Кроме этого, на радио «Маяк» была такая передача – «Запишите на ваши магнитофоны». Вел ее Виктор Татарский и размеренно, поставленным баритоном говорил: «Добрый день. В эфире – передача „Запишите на ваши магнитофоны“, у микрофона – Виктор Татарский». Передача была получасовая, в течение этого времени звучали песни советских исполнителей и групп; я помню, мне понравилась услышанная там песня «Почтовый ящик» группы «Добры молодцы» – как выяснилось потом, песня Юрия Антонова, и тогда он играл в этой группе. Помню, «Голубые гитары» там звучали – в общем, ВИА были обязательно. Потом шли песни из стран соцлагеря, а в конце программы была как минимум одна песня западных исполнителей. Вспоминается The Rolling Stones. Конечно, для передачи выбрались песни полегче, «попсовее», скажем так – например, у «Роллингов» звучала песня «As Tears Go By», а также я услышал там «Imagine» с одноименного сольного альбома Джона Леннона. И, конечно, все это мы записывали на свои магнитофоны!
Еще мы могли слушать интересную нам музыку по радио «Голос Америки». Но его всегда жутко глушили, а мы это еще и старались тоже записать. Были постоянные помехи, и лишь иногда нам везло – глушили меньше, и нам удавалось записать передачу о рок-музыке – без помех или с очень незначительными. Была такая передача на этом радио – точно время не помню, но, допустим, в субботу, в 21:30 – звучал голос: «У микрофона – Билл Макгуайр!». И шла часовая или полуторачасовая передача. Там я в 1973 году впервые услышал Grand Fank Railroad «We’re An American Band» – не очень ее тогда заглушили, и я очень проникся и этой песней, и вообще группой.
Вот из таких источников мы в то время черпали информацию, и лишь в дальнейшем появилась какая-то литература. Иногда можно было прочесть музыкальные статьи в журнале «Америка»[25]. Иногда он продавался в киосках в аэропорту типа дьюти-фри. Еще его можно приобрести в магазине «Березка», и в нем мы тоже находили иногда статьи о рок-группах.
Конечно, никаких видео о наших любимых музыкантах тогда тоже не было. Как-то во внуковском ДК транслировали фильм «Спорт, спорт, спорт»[26], и там в одном очень коротком эпизоде показывали «Битлз». Но когда мы с друзьями пришли на сеанс, в этом фрагменте киномеханик просто закрыл рукой проектор. Такой свист стоял! Но мы в итоге их так и не увидели.
Примерно тогда же я услышал о мультфильме Yellow Submarine[27]. Тогда я его не смотрел, хотя знал, что где-то в Москве он идет в кинотеатрах. Потом, уже в зрелые годы, начал смотреть и до конца не осилил… как говорят, не зашло. Наверное, всему свое время, да и жанр у него достаточно специфический.

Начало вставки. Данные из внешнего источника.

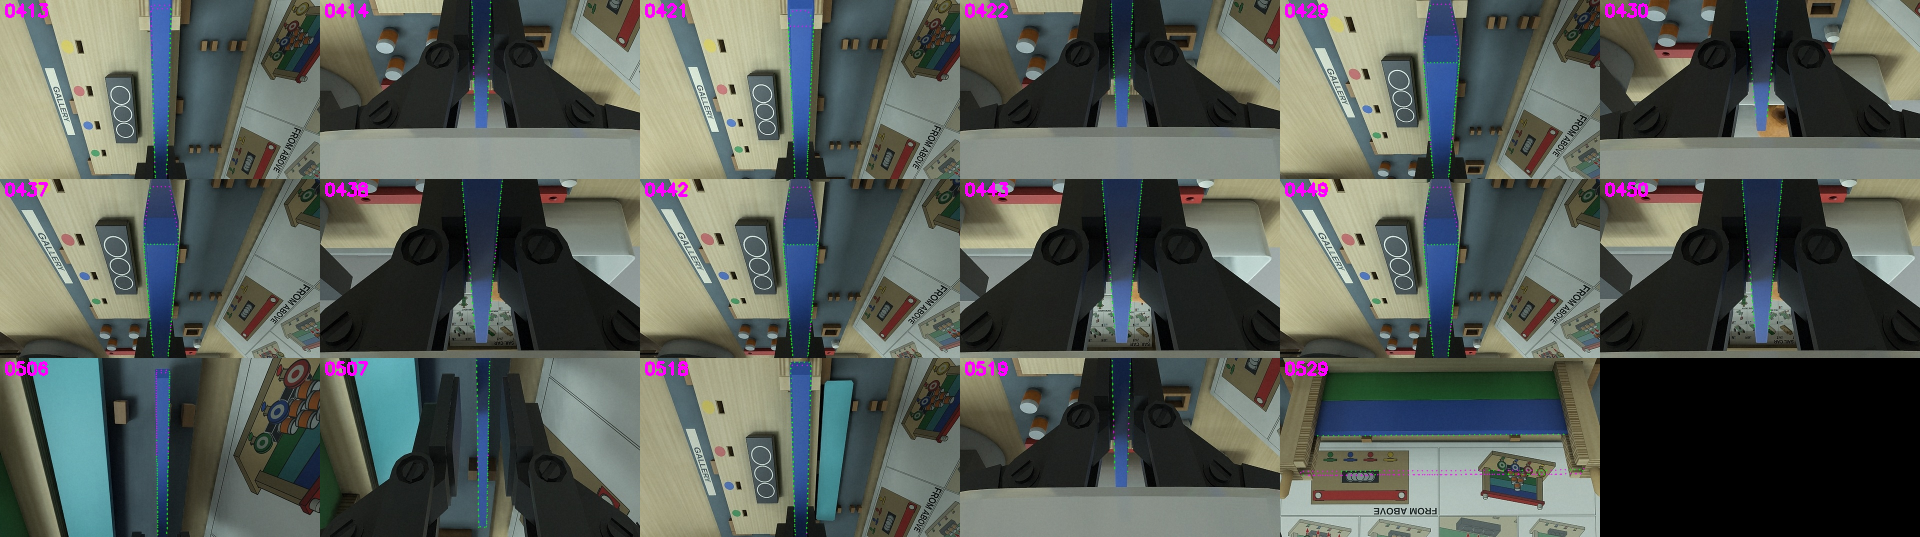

Кстати, забегая вперед, скажу, что на видео я увидел «Битлз» впервые, наверное, с появлением видеомагнитофонов у кого-то из моих друзей, в самом начале 80-х (у меня видеомагнитофон появился попозже, году в 86-м). По-моему, это было выступление на шоу Эда Салливана в США. Ну, конечно, было очень волнительно, но все-таки к этому моменту прошло уже много лет после того, как я впервые услышал их на записях, да и к тому времени у меня появились другие кумиры… Так что, как говорится, в обморок от счастья я не упал.
А беспрецедентную истерическую реакцию зрителей на «Битлз» я прочувствовал еще раньше, когда в середине 70-х вышел их концертный альбом, где, кроме криков фанаток, вообще ничего нельзя было разобрать, поэтому с музыкальной точки зрения на меня он впечатления не произвел.
Сначала у нас у всех были исключительно катушечные магнитофоны, и переписать нужную музыку можно было лишь с одного магнитофона на другой. Никаких студий звукозаписи тогда не существовало, по крайней мере, во Внуково об этом я ничего не знал. Когда мы узнавали, что у кого-то появились интересные записи, то либо меняли их на что-то, либо просили переписать и делали это, притащив магнитофон один к другому, а они были очень объемные. Правда, уже в 1973 году у меня и моих одноклассников появились кассетные магнитофоны, и первое, что я записал на таком, – это уже сборник именно тяжелого рока – Deep Purple, Led Zeppelin. Тогда же я открыл для себя и Grand Funk Railroad, а вот The Rolling Stones лично у меня как-то не «прижились».
Эти группы были у меня и на катушках: как сейчас помню бобину, на одной стороне которой был записан альбом Deep Purple «Machine Нead», а на другой – альбом Grand Funk Railroad под названием «Phoenix». Я все время метался между этими двумя альбомами, они совершенно разные, но нравились мне одинаково и были тогда моими фаворитами. На другой бобине у меня были песни с первых двух альбомов Black Sabbath – «Iron Man», «Electric Funeral» и др., и на второй стороне был Alice Cooper – но его имя я узнал позже, а тогда это был для меня «неизвестный артист, который поет скрипучим голосом».
С появлением кассетников стало удобно ходить гулять с магнитофоном – идешь, постоянно держишь его в согнутой руке, и из него звучит любимая музыка. Кстати, с появлением в моей жизни более тяжелой музыки The Bеаtles продолжали быть для меня любимой группой.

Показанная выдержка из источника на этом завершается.